Neste contexto se insere a necessidade de avaliação crítica no que diz respeito ao direito de reequilíbrio econômico-financeiro dos contratos públicos pelos órgãos administrativos e pelo poder judiciário, fundamental na retomada pelo crescimento.

O direito a revisão já se encontra previsto na Constituição (art. 37, XXI, CF/1988), assim como no art. 65, II, “d” da Lei de Licitações e Contratações Públicas (Lei n. 8.666/1993), nos artigos 9º e seguintes da Lei das Concessões e Permissões de Serviços Públicos (Lei n. 8.987/1995) e em outros diplomas normativos.

Independentemente do direito positivado, a ideia de reequilíbrio ganha força com a crise, pois todos os percalços atualmente existentes, em conjunto com os demais decorrentes de cada contrato específico, devem ser levados em consideração como interferência direta e indireta na equação econômico-financeira.

Similarmente aos cronogramas mal dimensionados, às especificações técnicas equivocadas e outros problemas que assolam as contratações públicas, reside o impacto da crise política e econômica.
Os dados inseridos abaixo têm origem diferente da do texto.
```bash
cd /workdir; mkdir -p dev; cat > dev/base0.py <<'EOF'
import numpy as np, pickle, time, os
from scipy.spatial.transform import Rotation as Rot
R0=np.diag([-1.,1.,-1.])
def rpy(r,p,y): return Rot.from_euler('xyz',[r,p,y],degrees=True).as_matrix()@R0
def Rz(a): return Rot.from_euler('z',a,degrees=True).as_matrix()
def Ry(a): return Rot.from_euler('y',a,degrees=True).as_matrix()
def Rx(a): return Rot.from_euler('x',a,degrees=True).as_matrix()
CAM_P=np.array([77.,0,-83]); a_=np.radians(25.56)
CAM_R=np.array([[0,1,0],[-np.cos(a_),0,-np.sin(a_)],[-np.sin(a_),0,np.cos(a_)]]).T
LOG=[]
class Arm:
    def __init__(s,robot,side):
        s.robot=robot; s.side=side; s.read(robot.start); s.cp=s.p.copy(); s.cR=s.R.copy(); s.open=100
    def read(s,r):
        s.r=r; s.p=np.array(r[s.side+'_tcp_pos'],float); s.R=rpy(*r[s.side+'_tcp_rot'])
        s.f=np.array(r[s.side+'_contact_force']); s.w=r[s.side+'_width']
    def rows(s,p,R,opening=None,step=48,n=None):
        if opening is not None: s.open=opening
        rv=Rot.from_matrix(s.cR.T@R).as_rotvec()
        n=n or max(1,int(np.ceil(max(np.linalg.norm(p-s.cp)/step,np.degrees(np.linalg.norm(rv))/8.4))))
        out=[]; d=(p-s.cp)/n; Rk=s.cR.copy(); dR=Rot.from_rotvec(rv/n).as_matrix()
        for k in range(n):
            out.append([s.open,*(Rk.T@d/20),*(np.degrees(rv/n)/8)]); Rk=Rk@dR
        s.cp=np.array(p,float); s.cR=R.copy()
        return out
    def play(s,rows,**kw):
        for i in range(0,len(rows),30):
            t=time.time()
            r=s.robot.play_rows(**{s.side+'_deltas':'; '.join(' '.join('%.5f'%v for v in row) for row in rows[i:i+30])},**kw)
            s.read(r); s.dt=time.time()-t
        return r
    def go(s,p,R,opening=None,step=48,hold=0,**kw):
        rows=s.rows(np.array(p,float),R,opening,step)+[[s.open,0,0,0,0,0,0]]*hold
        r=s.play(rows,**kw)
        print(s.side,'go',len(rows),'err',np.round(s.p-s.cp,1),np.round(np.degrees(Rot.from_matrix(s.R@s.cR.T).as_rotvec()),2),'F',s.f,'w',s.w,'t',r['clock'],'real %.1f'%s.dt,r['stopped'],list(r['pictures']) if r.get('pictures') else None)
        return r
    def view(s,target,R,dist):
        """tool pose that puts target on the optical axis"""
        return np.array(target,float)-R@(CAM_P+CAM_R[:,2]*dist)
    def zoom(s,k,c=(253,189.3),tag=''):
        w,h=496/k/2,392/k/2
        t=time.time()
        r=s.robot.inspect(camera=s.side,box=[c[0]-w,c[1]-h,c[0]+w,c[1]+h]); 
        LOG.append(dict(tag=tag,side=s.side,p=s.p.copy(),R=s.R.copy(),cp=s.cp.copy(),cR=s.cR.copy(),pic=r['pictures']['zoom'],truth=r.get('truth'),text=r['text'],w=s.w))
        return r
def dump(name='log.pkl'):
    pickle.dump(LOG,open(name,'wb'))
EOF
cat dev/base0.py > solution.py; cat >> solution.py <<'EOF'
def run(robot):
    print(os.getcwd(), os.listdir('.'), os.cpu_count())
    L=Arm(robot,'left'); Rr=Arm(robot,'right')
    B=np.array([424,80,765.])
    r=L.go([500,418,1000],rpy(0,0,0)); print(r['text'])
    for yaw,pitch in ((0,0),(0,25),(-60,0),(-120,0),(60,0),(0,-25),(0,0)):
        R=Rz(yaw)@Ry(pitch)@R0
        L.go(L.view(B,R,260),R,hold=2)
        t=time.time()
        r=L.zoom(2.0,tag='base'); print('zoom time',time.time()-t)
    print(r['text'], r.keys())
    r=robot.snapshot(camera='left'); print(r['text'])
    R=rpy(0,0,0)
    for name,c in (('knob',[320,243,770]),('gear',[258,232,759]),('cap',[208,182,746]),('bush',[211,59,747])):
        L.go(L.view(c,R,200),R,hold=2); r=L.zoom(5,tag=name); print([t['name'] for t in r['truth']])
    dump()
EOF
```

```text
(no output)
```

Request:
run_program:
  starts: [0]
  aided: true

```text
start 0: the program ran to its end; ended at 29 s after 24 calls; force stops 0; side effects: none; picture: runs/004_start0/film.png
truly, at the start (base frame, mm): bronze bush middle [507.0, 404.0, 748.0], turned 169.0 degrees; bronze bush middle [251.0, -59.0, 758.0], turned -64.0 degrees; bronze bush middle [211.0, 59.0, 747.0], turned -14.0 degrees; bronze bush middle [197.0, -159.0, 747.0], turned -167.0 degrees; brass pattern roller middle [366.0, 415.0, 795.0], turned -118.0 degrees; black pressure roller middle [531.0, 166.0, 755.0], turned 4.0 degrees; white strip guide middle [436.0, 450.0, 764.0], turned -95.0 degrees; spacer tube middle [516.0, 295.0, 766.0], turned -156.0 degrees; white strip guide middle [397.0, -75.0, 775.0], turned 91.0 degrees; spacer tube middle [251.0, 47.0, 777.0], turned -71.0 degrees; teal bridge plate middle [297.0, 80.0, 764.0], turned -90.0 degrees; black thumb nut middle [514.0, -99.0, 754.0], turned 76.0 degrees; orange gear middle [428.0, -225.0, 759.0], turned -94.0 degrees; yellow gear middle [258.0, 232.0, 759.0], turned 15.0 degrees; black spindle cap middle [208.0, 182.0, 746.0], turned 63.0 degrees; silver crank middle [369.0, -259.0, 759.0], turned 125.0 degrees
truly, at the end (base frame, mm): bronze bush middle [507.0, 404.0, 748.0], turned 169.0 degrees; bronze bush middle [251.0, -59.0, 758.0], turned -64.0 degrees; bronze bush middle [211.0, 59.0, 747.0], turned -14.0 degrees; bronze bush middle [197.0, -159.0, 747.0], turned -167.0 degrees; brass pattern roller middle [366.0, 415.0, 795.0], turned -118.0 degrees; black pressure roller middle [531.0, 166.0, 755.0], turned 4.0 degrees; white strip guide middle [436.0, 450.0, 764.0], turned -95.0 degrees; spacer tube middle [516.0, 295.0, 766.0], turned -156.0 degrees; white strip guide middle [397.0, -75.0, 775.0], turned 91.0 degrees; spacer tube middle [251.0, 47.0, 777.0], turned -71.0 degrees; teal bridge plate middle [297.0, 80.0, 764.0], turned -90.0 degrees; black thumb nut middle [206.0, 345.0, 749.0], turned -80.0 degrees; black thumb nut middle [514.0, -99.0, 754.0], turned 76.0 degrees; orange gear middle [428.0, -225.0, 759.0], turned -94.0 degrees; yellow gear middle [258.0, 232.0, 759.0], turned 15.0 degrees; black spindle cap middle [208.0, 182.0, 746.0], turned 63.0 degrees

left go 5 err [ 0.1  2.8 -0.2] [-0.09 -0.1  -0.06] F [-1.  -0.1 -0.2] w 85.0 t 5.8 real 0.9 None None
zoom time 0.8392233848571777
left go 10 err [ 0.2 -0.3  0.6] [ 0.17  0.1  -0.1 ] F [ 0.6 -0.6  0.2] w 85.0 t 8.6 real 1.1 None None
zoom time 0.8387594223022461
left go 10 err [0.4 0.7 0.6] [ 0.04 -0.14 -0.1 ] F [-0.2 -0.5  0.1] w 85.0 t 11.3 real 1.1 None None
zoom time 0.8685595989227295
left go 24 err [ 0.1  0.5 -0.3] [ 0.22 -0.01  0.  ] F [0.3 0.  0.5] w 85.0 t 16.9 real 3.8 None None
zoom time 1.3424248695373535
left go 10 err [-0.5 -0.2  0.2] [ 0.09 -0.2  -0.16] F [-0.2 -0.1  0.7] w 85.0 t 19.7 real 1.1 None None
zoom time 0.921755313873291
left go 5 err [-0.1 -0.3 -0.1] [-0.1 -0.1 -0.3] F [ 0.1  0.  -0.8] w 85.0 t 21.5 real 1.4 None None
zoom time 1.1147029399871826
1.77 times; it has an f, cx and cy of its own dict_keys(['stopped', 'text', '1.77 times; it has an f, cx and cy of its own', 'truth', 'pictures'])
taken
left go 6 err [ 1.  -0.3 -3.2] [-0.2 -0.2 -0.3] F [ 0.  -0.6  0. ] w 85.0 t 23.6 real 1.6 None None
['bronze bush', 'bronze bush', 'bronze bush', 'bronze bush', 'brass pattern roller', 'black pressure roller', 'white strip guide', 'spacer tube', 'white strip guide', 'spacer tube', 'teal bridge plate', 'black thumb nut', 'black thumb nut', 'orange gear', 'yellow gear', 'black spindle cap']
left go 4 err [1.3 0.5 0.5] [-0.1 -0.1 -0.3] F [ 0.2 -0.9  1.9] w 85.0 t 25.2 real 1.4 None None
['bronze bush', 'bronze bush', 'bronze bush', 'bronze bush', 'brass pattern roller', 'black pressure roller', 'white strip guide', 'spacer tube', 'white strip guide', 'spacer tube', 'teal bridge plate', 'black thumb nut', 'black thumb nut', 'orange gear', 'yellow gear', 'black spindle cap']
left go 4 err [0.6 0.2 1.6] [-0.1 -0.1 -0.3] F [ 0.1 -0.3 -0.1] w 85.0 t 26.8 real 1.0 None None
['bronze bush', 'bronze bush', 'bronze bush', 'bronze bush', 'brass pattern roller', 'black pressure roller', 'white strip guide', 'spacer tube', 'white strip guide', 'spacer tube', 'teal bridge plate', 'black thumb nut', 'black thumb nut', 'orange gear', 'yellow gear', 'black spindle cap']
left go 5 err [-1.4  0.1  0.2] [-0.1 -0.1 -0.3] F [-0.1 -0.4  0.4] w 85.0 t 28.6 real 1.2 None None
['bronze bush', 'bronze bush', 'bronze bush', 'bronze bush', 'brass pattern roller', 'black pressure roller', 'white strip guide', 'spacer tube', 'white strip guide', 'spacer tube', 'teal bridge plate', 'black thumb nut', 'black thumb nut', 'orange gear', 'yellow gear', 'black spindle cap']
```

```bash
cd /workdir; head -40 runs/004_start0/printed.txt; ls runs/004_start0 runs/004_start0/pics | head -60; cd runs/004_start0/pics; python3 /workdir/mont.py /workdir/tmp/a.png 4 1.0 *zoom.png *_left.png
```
Os Tribunais enfrentaram em outras oportunidades questões amparadas na teoria da imprevisão aplicada aos contratos públicos (ex. variação cambial). Entretanto, o cenário atual revela a necessidade de um olhar mais crítico, abrangente e, inclusive, propicio à busca de soluções que superam antigos modelos.

Deixando de lado o mérito do envolvimento das maiores empreiteiras do país nos eventos diariamente divulgados na mídia, não se pode perder de vista que cada situação deve ser analisada com moderação, afinal, a esmagadora maioria está do mesmo lado – Do lado daqueles que acreditam e buscam um futuro melhor -.

O fato de existirem condutas ilegítimas não retira das empresas o direito de apuração quanto ao efetivo custo das obras, dos serviços e, tampouco, o de contar com o reequilíbrio dos contratos em prazo minimamente razoável.

Não podemos colaborar com o engessamento do país. Reequilibrar os contratos não implica beneficiar um ou outro; deve, sim, resultar no atendimento de necessidades prementes.

Em tempos de crise – especialmente como esta que vivenciamos -, reequilibrar a equação econômico-financeira significa retomar o crescimento, manter postos de trabalho e criar novos empregos.

Como caminho em rumo à superação da crise, avaliar os pleitos de reequilíbrio dos empresários, com razoabilidade e celeridade, talvez seja um caminho simples, bom e inevitável para compensar e/ou quitar as dívidas definitivamente constituídas em favor da União.

Enfim, precisamos de soluções ágeis e efetivas. A sociedade reclama por postura participativa dos entes administrativos e de respostas céleres do poder judiciário diante das omissões e delongas na recomposição da equação econômico-financeira dos contratos públicos.

A retomada das obras de infraestrutura e a adequação dos contratos de serviços podem revelar um passo importante para a restauração da confiança nas instituições e, como passagem indispensável, à preservação das empresas e à superação da crise.